On April 5th I attended a lecture by the English journalist Paul Mason entitled “After Capitalism?!” The interrobang at the end of this title is either a little bit embarrassing, or devastating, depending on your relationship to anti-/post-capitalist discourse in general, and to the various new liberal third positionisms that seem to be getting a lot of attention over the last couple of years. I’m Highly Ambivalent.

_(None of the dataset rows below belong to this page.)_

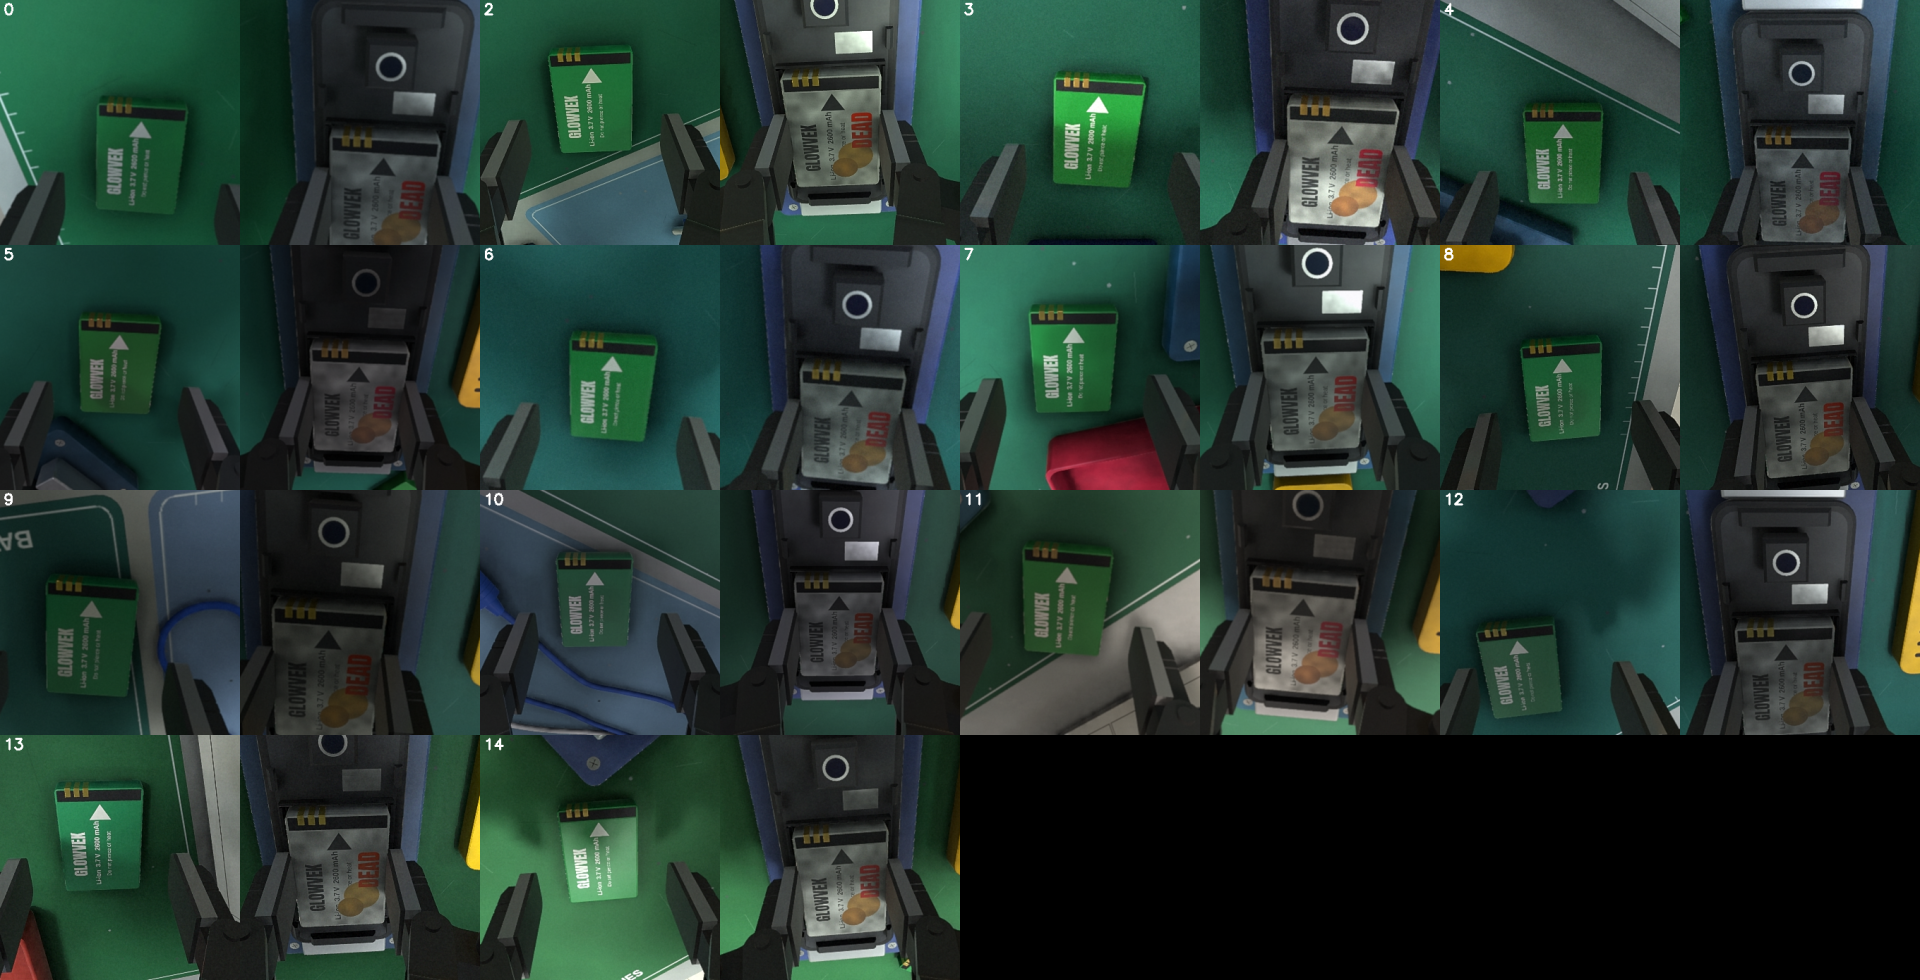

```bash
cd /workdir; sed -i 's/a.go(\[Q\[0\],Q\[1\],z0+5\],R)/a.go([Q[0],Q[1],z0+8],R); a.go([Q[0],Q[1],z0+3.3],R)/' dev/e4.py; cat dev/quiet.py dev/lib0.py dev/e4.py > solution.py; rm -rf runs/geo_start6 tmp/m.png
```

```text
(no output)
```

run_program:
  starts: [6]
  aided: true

What most non-reactionary accelerationists argue is that the transition between and production of economic forms is not ultimately accomplished by the activities conceived of as political during a given form’s lifetime, but rather by the emergence, out of a given form, of the new material conditions for the succeeding one; and that this process can be actively accelerated. The logic goes: capital was produced by the self-intensification of the economic relations of old-imperial mercantilism, so if we wish to move beyond capitalism  we need to figure out which of capital’s characteristic relations are potentially liberatory (especially those that make is so remarkably adaptable to new challenges) versus those that are primarily conservative. If we can get a better image of this then we can locate the places where these things that are contradictory in principle are contradictory in material form, and then we can intensify or accelerate the relevant processes. It is a fundamentally marxist position, but one which (whether explicitly or not) amputates most marxist theory of revolution from Marx’s ontological core of dialectical materialism.

I have no idea if Paul Mason considers himself an accelerationist, or whether he’s ever heard the term, but as far as I can tell he is working from this same basic logic. Where he differs is in his focus not only on the positive capacities of the technologies of capital, but also on roles these play in what he sees as a necessary acceleration in the tendency of the rate of profit to fall. As traditional market growth slows and stagnates the digital economy increasingly colonizes our subjectivity. Desire for both immaterial goods (and really only secondarily the material media of these goods) is a new market front, but one which requires constant reproduction, as the labor input and consumption are increasingly identical. Facebook et al are valuable to a given user because, and only so long as, many others are using it frequently: practically any direct competition begins pushing surplus value production toward zero; so they can only remain profitable as long as a sort of trust exists between the biggest tech and digital monopolies to simultaneously reduce competition and mutually produce in consumers habits and desires that mutually feed their models rather than freeing the consumers or the media up for alternative activities. This seems to mean that any breaks or resistances to this feedback loop could produce an opposite one in which the power of capital is diminished or threatened while more and more people are simultaneously interacting with each other and with technology in new, creative, and potentially liberatory ways.

Like I said, I’m ambivalent. I agree with the economic logic and hope the possibility for lines of flight out of the current internet desire-machine is a real one, but I’m frustrated to hear another person saying this sort of thing without any idea how to really begin producing these resistances or lines of flight. I also share some of the pessimism of one of Mason’s interlocutors, Hans-Jürgen Urban, who fears that the crises of capital that have already been occurring are producing new forms of conservative power (which may look more like pre-capitalist ones and therefore not be threatened by the same things) faster than Mason and other utopianists recognize. There’s really a lot to say about all of it, and I don’t think that either of the two criticisms I mention here are good reasons not to try what Mason (or other accelerationists) is ultimately suggesting, but I find myself with no more clue how to start than I did before hearing him speak and I think that’s a harder problem than he makes it out to be.